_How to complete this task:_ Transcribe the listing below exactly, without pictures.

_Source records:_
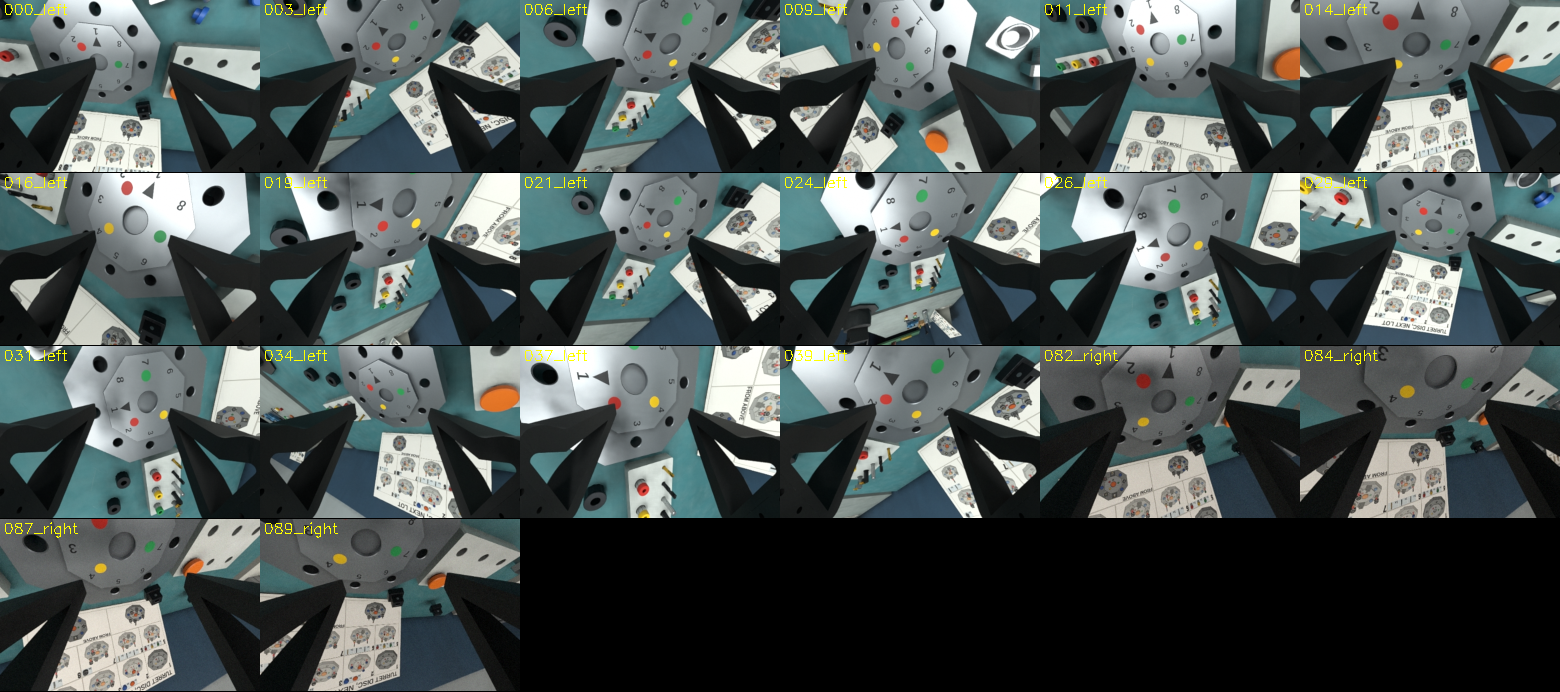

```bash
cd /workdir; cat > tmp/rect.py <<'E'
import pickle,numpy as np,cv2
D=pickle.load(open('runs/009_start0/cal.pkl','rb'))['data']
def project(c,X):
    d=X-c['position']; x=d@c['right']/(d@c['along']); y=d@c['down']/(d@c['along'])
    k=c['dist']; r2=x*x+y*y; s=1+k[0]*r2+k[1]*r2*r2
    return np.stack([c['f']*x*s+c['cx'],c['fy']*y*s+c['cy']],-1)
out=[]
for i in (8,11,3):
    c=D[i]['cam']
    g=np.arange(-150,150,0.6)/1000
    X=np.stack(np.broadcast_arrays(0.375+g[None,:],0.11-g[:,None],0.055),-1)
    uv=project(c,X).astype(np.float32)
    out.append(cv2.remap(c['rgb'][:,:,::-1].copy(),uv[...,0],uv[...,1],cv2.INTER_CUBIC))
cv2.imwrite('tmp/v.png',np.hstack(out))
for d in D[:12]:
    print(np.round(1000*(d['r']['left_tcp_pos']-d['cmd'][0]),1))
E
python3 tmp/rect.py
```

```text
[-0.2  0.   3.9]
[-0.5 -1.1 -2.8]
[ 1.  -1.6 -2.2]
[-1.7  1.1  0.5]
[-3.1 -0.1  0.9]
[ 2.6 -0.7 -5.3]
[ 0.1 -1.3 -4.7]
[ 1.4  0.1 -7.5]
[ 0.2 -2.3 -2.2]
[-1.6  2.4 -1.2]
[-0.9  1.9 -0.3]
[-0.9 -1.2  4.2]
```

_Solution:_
```bash
cd /workdir; cat > tmp/rect.py <<'E'
import pickle,numpy as np,cv2
D=pickle.load(open('runs/009_start0/cal.pkl','rb'))['data']
def project(c,X):
    d=X-c['position']; x=d@c['right']/(d@c['along']); y=d@c['down']/(d@c['along'])
    k=c['dist']; r2=x*x+y*y; s=1+k[0]*r2+k[1]*r2*r2
    return np.stack([c['f']*x*s+c['cx'],c['fy']*y*s+c['cy']],-1)
out=[]
for i in (8,11,3):
    c=D[i]['cam']
    g=np.arange(-150,150,0.6)/1000
    X=np.stack(np.broadcast_arrays(0.375+g[None,:],0.11-g[:,None],0.055),-1)
    uv=project(c,X).astype(np.float32)
    out.append(cv2.remap(c['rgb'][:,:,::-1].copy(),uv[...,0],uv[...,1],cv2.INTER_CUBIC))
cv2.imwrite('tmp/v.png',np.hstack(out))
for d in D[:12]:
    print(np.round(1000*(d['r']['left_tcp_pos']-d['cmd'][0]),1))
E
python3 tmp/rect.py
```

```text
[-0.2  0.   3.9]
[-0.5 -1.1 -2.8]
[ 1.  -1.6 -2.2]
[-1.7  1.1  0.5]
[-3.1 -0.1  0.9]
[ 2.6 -0.7 -5.3]
[ 0.1 -1.3 -4.7]
[ 1.4  0.1 -7.5]
[ 0.2 -2.3 -2.2]
[-1.6  2.4 -1.2]
[-0.9  1.9 -0.3]
[-0.9 -1.2  4.2]
```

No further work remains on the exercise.